La lección de Wacquant es que el barrio marginado no es la causa de la marginalidad sino su lugar de depósito, y que las políticas dirigidas al territorio, renovación, seguridad, imagen, fracasan si no actúan sobre el trabajo, la protección social y el trato penal que lo producen. Combatir el estigma territorial empieza por nombrar bien: un barrio pobre no es un problema sino el resultado de decisiones, y sus habitantes son ciudadanos a los que la ciudad debe lo que a todos los demás.

Preguntas frecuentes

¿Qué es la marginalidad urbana avanzada según Wacquant?

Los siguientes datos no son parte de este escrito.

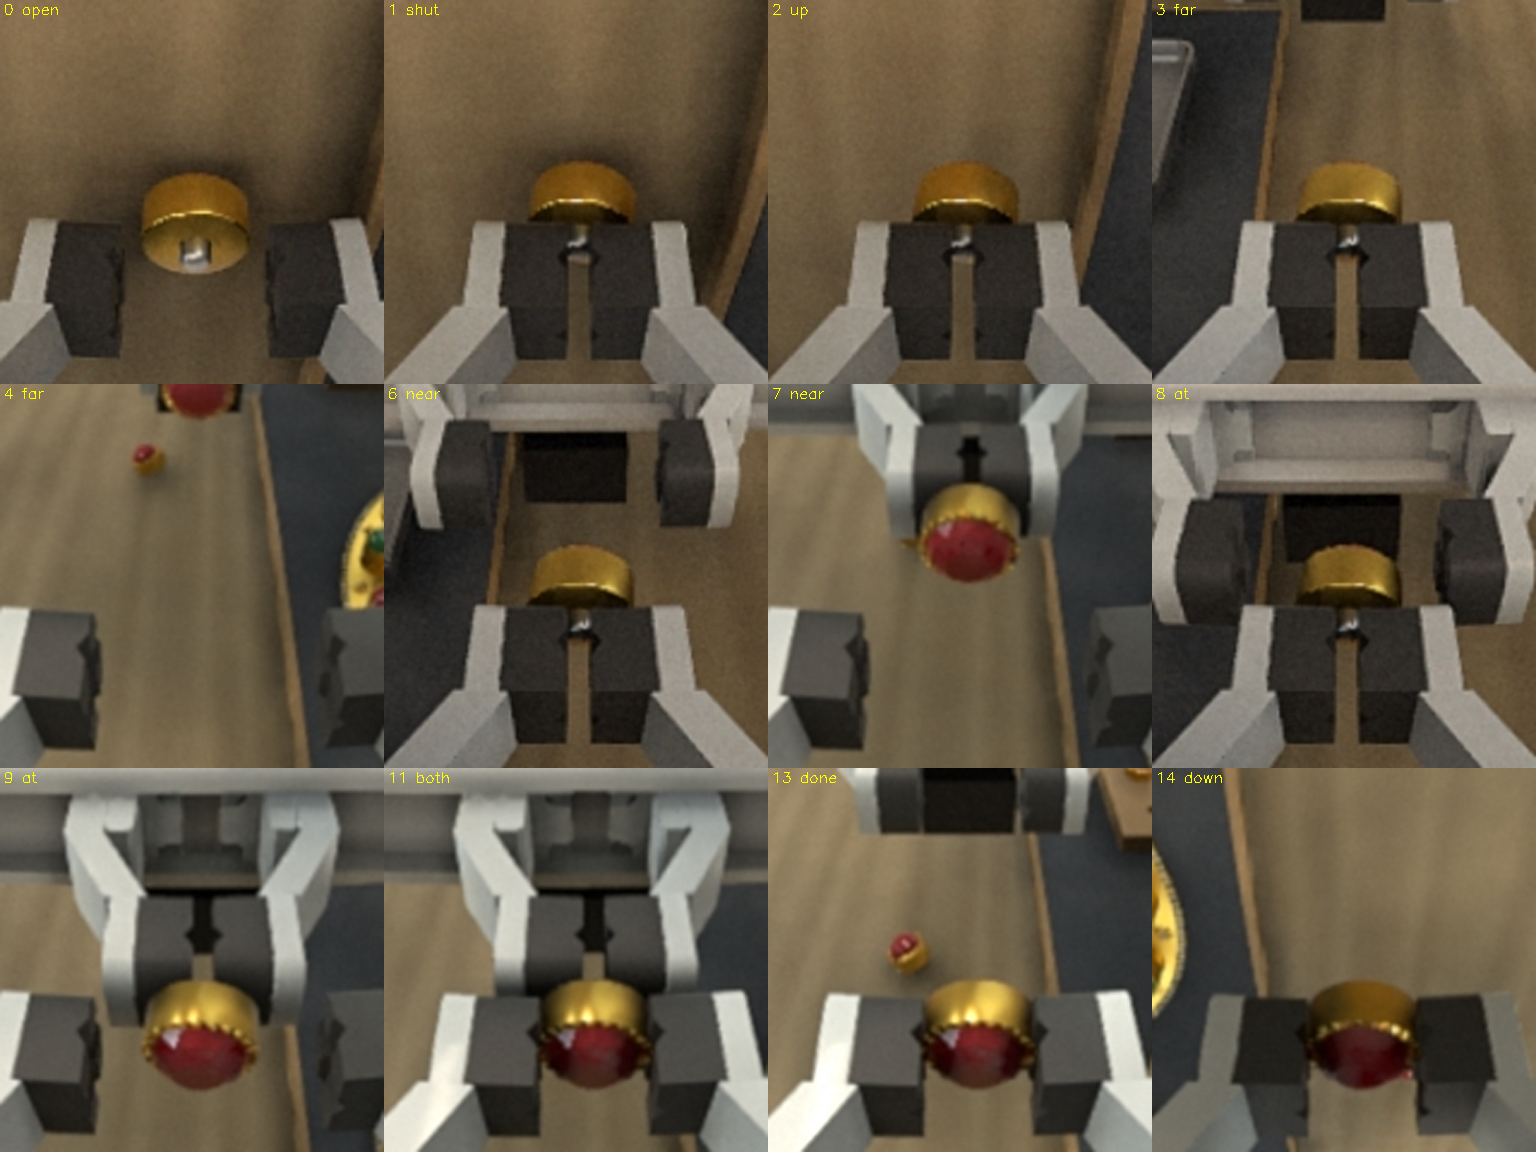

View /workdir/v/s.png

Es la forma de pobreza que producen las sociedades ricas desde los años setenta, cuando la precarización del trabajo, la retirada de la protección social y la expansión del Estado penal se combinan dentro de barrios segregados, produciendo una posición social y espacial que Wacquant analizó en Los condenados de la ciudad.

¿Qué es el estigma territorial?

Es la marca que un barrio recibe por su nombre en la prensa, la política y la administración, que sus habitantes cargan en el empleo, la escuela y el trato policial, y que además sirve como instrumento de política para justificar demoliciones, renovaciones y desplazamientos, según Wacquant, Slater y Pereira.